Unfortunately, I never did join the merchant navy or any such similar organisation which would have led me into venal ways (other than three years at university for which becoming a Roman Catholic rather than a Christian would have been sufficient to assuage any typical student behaviour) and so I remain unsaved to this day. As for guilt, any remorse is mainly for sins of omission rather than commission. And, if I have any shame, I’m certainly not going to stand up in public and tell any fourteen year old who might be in the audience about it. He might tell you lot in years to come.
By no means all were “guilty” I am sure, but some penitents do also come across as wearing their past sins like an honour badge of grace before God and the brethren. There is in some a keenness to boast about what they have been forgiven. It struck me as a very curious game that was being rationalized by the doctrine of forgiveness.
“This is a huge topic.” You can say that again.
I recall Jimmy Carter talking about the “endless well of forgiveness” to which some sociopathic born-again men return again and again. And what spurs them to return and say, “Ah bin such a bad boy,” is not guilt but the fact that they got caught . . . again.

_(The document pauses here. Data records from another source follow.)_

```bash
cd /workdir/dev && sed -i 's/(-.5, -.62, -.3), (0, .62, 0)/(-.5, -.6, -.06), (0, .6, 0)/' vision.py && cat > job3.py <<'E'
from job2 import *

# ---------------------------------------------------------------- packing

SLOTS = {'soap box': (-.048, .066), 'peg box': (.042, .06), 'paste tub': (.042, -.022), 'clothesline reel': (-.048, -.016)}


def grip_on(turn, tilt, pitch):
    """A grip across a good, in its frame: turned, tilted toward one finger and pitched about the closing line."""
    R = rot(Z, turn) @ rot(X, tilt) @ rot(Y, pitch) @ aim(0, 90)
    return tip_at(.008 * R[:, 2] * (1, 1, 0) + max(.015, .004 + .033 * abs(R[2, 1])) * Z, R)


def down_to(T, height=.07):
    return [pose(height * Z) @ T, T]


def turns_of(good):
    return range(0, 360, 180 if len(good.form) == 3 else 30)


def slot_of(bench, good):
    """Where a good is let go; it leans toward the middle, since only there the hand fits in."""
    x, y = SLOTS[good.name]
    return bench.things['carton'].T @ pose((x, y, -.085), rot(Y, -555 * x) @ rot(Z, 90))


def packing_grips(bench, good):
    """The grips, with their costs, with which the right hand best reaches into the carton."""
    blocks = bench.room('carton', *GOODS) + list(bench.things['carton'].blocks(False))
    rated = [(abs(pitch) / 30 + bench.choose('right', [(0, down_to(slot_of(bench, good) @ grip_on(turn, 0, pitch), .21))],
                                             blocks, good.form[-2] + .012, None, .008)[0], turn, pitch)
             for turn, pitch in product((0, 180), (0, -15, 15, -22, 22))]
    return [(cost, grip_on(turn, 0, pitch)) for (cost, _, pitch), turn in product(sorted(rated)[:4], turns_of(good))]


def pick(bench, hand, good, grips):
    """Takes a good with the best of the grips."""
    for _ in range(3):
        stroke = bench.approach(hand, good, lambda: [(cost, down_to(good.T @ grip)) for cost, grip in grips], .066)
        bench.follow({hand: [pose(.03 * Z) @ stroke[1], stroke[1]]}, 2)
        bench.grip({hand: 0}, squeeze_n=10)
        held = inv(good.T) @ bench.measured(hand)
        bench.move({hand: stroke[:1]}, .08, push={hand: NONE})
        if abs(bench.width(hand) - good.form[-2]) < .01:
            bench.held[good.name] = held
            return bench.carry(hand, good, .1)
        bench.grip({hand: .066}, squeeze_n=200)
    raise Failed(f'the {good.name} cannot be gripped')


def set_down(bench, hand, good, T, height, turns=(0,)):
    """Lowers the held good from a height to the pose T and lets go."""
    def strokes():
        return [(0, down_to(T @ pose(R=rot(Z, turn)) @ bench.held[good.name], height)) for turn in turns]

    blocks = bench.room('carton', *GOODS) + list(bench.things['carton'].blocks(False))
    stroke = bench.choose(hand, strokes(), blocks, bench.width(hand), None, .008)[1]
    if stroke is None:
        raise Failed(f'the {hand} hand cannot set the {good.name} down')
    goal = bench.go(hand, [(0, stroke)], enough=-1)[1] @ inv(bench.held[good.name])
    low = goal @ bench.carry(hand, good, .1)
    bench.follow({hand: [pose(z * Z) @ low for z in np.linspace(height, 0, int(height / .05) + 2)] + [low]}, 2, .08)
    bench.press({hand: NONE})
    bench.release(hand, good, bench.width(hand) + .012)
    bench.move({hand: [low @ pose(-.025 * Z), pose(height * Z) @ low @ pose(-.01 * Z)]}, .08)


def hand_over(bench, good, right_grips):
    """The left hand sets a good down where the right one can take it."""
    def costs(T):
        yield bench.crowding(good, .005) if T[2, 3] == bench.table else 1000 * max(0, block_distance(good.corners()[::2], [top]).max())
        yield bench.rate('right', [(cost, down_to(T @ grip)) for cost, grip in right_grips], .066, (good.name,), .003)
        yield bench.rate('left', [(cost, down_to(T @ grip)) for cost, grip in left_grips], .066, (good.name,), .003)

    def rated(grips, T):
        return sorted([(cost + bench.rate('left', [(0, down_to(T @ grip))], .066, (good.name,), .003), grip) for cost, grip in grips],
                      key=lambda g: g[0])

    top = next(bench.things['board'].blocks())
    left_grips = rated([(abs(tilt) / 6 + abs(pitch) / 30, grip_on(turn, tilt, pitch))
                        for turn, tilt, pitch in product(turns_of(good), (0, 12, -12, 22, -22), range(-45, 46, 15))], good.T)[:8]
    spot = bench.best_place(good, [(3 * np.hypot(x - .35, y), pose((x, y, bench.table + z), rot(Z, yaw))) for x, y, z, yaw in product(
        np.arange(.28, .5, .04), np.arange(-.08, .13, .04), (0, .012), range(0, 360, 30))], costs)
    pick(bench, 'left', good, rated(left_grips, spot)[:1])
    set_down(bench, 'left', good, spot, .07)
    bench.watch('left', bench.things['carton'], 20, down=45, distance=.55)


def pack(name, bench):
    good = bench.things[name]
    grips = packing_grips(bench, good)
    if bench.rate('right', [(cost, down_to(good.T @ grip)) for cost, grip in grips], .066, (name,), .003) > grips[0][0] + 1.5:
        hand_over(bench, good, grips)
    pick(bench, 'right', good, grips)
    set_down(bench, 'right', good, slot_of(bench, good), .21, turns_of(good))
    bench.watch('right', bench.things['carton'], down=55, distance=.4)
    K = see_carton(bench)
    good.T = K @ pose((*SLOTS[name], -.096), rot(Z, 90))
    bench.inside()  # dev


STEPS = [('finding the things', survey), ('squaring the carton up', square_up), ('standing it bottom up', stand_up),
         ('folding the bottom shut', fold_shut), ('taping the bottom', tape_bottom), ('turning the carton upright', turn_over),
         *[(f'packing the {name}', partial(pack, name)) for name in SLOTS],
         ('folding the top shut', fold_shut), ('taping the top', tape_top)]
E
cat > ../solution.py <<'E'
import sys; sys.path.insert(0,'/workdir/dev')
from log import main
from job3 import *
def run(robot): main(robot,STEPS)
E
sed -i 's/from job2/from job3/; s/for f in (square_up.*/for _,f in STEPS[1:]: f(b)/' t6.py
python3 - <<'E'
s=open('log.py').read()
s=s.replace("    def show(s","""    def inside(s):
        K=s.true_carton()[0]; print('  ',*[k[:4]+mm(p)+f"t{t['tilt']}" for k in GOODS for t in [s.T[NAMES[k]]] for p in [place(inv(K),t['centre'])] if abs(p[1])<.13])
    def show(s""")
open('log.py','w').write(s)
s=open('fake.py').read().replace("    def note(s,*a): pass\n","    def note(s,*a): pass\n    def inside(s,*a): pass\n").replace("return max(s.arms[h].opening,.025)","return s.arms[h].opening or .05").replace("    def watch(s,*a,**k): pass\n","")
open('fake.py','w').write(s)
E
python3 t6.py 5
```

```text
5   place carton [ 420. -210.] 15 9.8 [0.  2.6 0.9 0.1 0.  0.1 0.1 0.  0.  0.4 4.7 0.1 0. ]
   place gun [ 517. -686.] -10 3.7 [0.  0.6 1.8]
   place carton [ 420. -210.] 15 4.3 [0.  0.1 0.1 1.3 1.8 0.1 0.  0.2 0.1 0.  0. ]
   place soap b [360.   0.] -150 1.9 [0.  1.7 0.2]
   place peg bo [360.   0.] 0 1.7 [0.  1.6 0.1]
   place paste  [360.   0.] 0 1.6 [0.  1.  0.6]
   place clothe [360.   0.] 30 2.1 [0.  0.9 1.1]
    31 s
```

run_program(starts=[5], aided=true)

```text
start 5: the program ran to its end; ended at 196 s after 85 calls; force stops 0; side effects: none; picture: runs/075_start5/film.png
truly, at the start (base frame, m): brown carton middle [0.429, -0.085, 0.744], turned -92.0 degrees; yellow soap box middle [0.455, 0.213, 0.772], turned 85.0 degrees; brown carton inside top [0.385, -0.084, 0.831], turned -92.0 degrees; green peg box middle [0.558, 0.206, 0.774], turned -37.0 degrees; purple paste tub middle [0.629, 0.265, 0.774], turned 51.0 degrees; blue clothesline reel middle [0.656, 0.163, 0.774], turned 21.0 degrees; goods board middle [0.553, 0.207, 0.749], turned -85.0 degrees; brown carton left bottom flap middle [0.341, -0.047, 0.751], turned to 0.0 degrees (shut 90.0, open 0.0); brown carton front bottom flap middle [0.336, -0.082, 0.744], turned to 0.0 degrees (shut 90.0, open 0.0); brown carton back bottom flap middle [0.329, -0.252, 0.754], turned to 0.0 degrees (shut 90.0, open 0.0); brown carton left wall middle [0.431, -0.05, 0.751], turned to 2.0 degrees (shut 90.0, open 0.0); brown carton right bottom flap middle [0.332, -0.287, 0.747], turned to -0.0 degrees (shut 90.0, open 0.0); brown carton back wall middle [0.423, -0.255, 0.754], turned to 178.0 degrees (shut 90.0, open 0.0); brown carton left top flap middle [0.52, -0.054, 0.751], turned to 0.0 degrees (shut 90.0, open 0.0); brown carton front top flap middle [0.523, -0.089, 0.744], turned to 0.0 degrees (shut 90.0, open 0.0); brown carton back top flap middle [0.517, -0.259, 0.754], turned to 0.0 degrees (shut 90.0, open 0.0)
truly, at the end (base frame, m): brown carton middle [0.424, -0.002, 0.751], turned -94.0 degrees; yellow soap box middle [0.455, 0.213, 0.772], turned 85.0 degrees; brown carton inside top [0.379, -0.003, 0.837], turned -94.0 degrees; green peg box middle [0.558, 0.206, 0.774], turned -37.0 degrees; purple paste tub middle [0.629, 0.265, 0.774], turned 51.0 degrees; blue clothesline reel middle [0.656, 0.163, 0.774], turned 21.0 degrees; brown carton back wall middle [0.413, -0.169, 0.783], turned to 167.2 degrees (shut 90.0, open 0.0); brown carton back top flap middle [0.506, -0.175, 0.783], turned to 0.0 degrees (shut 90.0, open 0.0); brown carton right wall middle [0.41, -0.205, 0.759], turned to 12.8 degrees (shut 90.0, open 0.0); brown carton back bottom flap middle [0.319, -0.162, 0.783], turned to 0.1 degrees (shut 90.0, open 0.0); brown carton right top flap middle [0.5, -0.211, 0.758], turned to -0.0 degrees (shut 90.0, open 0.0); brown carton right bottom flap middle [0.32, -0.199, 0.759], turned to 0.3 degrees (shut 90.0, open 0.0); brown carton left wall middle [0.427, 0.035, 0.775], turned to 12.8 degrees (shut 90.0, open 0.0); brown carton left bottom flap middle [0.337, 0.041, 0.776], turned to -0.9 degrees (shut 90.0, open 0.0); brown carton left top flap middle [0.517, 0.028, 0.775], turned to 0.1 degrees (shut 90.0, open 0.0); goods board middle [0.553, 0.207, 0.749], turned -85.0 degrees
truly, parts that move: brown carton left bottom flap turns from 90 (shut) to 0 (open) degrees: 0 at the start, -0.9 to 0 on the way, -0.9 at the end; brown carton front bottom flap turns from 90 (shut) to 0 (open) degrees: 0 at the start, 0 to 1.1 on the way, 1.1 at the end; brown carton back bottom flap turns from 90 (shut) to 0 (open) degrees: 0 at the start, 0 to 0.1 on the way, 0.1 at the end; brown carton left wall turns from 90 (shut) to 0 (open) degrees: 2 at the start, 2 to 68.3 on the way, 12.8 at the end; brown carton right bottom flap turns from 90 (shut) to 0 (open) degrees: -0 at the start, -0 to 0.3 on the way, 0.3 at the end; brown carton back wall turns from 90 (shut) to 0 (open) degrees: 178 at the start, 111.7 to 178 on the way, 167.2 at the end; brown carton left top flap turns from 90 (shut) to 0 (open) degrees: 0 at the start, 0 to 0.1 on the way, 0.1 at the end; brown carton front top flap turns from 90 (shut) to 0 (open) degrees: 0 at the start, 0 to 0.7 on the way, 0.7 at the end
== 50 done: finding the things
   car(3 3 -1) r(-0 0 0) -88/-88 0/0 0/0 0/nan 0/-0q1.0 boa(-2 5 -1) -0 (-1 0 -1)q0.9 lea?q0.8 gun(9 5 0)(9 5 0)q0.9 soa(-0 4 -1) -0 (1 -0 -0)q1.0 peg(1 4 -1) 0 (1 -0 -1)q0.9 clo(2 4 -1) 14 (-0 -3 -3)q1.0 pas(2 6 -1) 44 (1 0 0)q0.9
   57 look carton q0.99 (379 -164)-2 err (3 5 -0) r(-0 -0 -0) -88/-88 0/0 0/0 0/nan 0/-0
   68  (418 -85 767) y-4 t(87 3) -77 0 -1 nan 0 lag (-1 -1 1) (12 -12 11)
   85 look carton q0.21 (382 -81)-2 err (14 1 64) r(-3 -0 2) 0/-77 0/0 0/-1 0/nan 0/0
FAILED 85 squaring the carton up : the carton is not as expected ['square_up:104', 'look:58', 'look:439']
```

The public confession in which the “bad boy” admits to whatever sin almost always ignores the victims. The effectiveness of truth and reconciliation commissions lies in their focus on what really happened, who did it, who was victimized, and how to prevent it from ever recurring. However, the superficial forgiveness in Evangelical churches focuses on the sinner — and not even his sins, but how they’ve been magically washed away. That forgiveness, by the way, is presented as a fait accompli, so if you were one of his victims, what can you say?